2.4. Statistical Analysis

At least three parallel replicates were tested for each sample. The data were analyzed using SPSS 19.0 software and Duncan’s method at a significance level of p < 0.05. Origin 9.0 was employed for all illustrations, and the response surface test results were subjected to linear regression and variance analysis using Design-Expert (p < 0.05).

3. Results and Discussion

3.1. Effect of SSP Mass Concentration on the Physical Properties of the Nanocomposite Films

Figure 3 shows that, as the SSP mass concentration increases, TS first increases and then decreases, whereas WVP first decreases and then increases. When the SSP mass concentration is 2.0 g/150 mL, TS reaches a maximum value of 31.32 MPa, and WVP reaches a minimum value of 1.273 × 10−12 g/(cm·s·Pa). When added at an appropriate amount, SSP is fully dispersed in the matrix and promotes the formation of strong intermolecular hydrogen bonds, enhances matrix interactions, and increases the density of the film structure, leading to an increase in TS. In addition, SSP forms numerous channels through which water vapor in the matrix can effectively diffuse, thereby increasing WVP [29]. However, when excess SSP is continuously dispersed into the matrix, the dense matrix structure becomes loose owing to the agglomeration of SSP and cracks appear. In this case, water molecules can easily penetrate the matrix, decreasing TS and increasing WVP. Thus, an SSP mass concentration of 2.0 g/150 mL was chosen as the central level for the response surface test.

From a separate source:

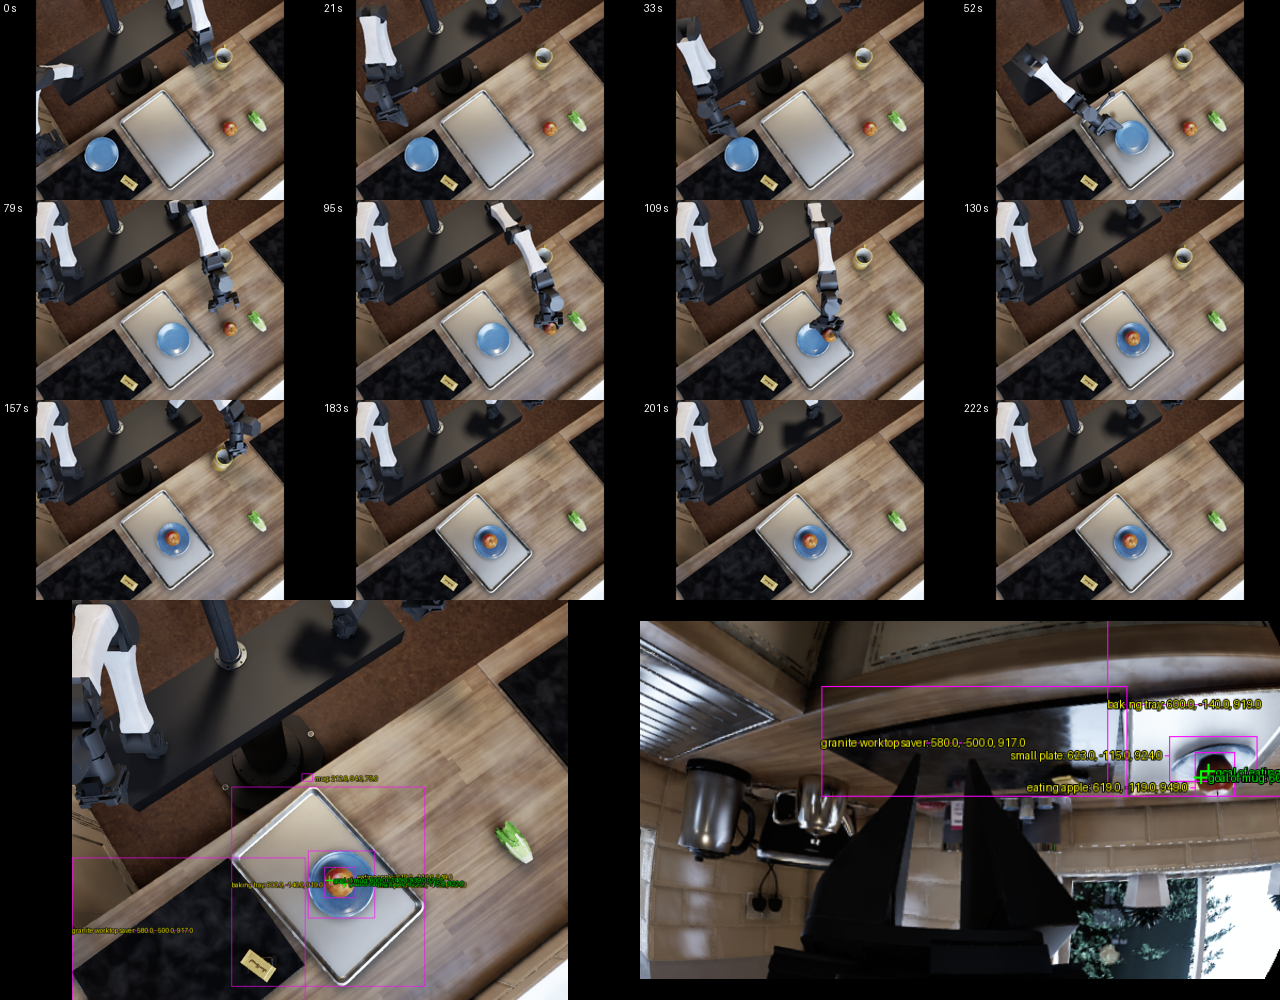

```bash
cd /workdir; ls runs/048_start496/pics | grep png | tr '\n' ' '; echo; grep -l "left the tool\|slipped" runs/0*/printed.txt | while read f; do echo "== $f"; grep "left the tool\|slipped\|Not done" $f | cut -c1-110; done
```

3.2. Effect of Gly Mass Concentration on the Physical Properties of the Nanocomposite Films

As shown in Figure 4, as the Gly mass concentration increases, TS first increases and then decreases, whereas WVP first decreases and then increases. When the Gly mass concentration is 2.5 g/150 mL, TS reaches a maximum value of 29.13 MPa, and WVP reaches a minimum value of 1.243 × 10−12 g/(cm·s·Pa). The increase in TS and decrease in WVP can be explained by the conformational change of starch molecules when a certain temperature and shear force are applied to the matrix.
In this case, the starch molecules change from a helical conformation to a random coil one, leading to the penetration of Gly molecules into the interior of the starch granules. The film-forming substances in the matrix become entangled with each other and form intermolecular hydrogen bonds, which enhance their interactions and hinder the permeation of water vapor. However, as the Gly mass concentration gradually increases, changes in the hydrogen bonds in the matrix occur. These changes weaken the interaction forces, enlarge the structural voids, loosen the film structure, and increase the hydrophilicity of the film [18]; thus, TS decreases, and WVP increases. Based on these results, a Gly mass concentration of 2.5 g/150 mL was used as the central level for the response surface test.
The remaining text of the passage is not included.